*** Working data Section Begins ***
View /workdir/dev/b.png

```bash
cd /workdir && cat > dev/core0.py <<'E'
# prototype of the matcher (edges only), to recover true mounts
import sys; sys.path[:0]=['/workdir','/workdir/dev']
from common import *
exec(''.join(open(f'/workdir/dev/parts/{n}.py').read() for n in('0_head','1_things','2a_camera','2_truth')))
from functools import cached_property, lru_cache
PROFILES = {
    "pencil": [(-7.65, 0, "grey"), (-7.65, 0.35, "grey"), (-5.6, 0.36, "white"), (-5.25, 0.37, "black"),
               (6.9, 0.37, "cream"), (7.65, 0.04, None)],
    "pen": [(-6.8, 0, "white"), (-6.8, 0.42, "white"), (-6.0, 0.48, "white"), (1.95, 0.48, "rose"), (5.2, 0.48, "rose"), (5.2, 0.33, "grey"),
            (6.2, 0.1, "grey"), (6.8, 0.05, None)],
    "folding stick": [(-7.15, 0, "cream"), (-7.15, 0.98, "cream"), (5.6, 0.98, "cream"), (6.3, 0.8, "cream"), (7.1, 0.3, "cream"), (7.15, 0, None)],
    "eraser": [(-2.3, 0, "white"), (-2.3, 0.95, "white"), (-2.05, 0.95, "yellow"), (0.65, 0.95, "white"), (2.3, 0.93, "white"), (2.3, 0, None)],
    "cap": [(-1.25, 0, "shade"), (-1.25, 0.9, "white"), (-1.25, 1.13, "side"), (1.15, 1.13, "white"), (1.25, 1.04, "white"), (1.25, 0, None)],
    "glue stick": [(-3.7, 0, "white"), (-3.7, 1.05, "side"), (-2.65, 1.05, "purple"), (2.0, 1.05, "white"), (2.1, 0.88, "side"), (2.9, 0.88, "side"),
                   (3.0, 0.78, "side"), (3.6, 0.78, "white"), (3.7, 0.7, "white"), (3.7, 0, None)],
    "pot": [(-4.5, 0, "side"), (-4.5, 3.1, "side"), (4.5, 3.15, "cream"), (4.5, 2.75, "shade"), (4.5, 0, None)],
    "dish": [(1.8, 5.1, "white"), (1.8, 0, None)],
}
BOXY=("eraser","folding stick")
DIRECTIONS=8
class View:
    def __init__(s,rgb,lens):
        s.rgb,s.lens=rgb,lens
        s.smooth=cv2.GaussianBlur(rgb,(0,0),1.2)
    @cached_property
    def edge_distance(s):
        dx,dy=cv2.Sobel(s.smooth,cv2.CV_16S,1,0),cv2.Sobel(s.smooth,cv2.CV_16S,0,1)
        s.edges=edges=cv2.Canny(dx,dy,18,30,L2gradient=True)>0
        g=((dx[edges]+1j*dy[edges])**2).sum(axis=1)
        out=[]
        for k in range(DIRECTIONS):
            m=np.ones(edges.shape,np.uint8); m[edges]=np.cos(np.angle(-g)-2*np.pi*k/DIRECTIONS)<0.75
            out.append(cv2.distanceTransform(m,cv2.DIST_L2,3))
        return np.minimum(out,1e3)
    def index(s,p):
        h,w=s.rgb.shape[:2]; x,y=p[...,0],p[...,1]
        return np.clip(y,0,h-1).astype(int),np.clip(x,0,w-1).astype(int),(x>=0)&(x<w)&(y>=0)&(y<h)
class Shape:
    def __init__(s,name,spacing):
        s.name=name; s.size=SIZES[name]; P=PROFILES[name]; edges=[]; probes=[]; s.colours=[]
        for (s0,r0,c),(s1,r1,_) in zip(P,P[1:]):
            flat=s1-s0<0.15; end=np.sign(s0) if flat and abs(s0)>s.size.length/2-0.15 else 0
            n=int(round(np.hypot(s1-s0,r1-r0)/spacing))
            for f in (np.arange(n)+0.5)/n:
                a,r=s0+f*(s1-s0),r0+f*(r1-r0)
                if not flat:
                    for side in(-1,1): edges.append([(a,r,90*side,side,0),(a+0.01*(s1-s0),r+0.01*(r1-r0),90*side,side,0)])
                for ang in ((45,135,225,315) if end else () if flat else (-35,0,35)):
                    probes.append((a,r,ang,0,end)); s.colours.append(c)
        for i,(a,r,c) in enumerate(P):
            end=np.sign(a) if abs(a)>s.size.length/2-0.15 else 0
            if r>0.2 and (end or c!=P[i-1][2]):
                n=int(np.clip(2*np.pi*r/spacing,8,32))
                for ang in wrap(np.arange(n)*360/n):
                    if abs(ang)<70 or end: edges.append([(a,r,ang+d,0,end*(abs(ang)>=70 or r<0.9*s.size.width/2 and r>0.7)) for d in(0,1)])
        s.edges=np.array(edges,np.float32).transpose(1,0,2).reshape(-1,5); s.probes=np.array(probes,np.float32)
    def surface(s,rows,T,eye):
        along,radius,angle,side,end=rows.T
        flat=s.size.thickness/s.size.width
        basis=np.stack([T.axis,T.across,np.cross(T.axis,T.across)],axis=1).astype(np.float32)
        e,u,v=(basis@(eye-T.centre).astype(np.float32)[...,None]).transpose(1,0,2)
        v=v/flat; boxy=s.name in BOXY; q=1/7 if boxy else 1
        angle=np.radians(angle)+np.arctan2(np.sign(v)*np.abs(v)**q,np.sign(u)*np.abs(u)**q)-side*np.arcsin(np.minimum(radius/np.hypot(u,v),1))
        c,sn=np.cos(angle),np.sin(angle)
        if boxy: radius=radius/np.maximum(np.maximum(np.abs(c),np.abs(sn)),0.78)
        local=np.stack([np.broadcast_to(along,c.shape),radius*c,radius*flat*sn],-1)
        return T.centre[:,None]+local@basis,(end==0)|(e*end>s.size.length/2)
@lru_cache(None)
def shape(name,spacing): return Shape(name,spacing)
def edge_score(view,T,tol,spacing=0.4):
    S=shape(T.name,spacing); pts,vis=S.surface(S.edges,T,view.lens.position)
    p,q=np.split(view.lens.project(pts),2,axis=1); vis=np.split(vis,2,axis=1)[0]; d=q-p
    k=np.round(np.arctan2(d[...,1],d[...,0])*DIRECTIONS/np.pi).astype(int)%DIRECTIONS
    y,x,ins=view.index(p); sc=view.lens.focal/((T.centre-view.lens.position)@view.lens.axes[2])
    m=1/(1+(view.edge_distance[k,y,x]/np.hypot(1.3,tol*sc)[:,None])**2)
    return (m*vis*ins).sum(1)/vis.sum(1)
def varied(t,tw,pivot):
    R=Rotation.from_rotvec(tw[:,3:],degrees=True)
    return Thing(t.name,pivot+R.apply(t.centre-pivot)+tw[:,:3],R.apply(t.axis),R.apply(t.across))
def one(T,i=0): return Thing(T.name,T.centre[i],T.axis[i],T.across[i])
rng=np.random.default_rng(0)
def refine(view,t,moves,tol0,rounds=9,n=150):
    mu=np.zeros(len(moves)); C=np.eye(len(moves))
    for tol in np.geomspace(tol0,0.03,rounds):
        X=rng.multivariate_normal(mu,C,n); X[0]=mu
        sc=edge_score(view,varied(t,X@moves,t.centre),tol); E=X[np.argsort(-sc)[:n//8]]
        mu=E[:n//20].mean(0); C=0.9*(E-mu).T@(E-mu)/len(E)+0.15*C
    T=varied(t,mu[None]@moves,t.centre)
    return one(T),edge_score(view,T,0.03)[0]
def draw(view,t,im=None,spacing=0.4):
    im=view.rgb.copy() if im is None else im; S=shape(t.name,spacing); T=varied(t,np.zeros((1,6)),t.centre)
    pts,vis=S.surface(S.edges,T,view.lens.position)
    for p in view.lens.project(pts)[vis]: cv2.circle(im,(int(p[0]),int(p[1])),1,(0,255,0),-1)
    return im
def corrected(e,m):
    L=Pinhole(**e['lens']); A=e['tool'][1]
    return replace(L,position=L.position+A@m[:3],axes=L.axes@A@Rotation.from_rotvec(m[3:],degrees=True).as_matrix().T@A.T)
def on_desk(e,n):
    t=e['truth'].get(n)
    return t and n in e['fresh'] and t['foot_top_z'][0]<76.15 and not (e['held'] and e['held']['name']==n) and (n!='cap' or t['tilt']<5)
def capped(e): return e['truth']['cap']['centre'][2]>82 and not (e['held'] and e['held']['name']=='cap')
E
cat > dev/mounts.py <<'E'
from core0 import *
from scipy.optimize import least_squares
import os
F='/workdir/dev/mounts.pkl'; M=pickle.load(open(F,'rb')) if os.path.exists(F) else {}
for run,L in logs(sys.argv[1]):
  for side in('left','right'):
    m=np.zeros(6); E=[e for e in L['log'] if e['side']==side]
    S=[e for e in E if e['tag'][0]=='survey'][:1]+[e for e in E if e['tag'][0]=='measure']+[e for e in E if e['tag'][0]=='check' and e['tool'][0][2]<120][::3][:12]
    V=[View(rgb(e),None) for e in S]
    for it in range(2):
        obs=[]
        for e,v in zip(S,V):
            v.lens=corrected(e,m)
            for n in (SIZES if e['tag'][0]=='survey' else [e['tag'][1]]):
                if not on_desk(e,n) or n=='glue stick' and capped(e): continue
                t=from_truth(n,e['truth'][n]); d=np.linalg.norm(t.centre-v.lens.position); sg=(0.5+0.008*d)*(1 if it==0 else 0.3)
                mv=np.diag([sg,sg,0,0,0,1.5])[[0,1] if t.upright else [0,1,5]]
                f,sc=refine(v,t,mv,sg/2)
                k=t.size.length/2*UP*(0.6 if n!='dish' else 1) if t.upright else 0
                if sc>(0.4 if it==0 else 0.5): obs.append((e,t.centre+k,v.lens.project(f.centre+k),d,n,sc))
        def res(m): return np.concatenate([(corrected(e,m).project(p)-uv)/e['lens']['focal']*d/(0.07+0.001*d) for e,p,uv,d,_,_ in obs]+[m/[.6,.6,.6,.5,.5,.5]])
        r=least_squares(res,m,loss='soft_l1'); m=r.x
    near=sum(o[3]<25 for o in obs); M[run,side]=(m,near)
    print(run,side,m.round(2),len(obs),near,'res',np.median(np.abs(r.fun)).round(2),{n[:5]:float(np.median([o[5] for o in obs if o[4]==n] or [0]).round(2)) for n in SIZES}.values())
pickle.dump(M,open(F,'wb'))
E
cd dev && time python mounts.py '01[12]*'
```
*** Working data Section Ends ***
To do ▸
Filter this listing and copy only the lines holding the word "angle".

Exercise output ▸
            m=np.ones(edges.shape,np.uint8); m[edges]=np.cos(np.angle(-g)-2*np.pi*k/DIRECTIONS)<0.75
        along,radius,angle,side,end=rows.T
        angle=np.radians(angle)+np.arctan2(np.sign(v)*np.abs(v)**q,np.sign(u)*np.abs(u)**q)-side*np.arcsin(np.minimum(radius/np.hypot(u,v),1))
        c,sn=np.cos(angle),np.sin(angle)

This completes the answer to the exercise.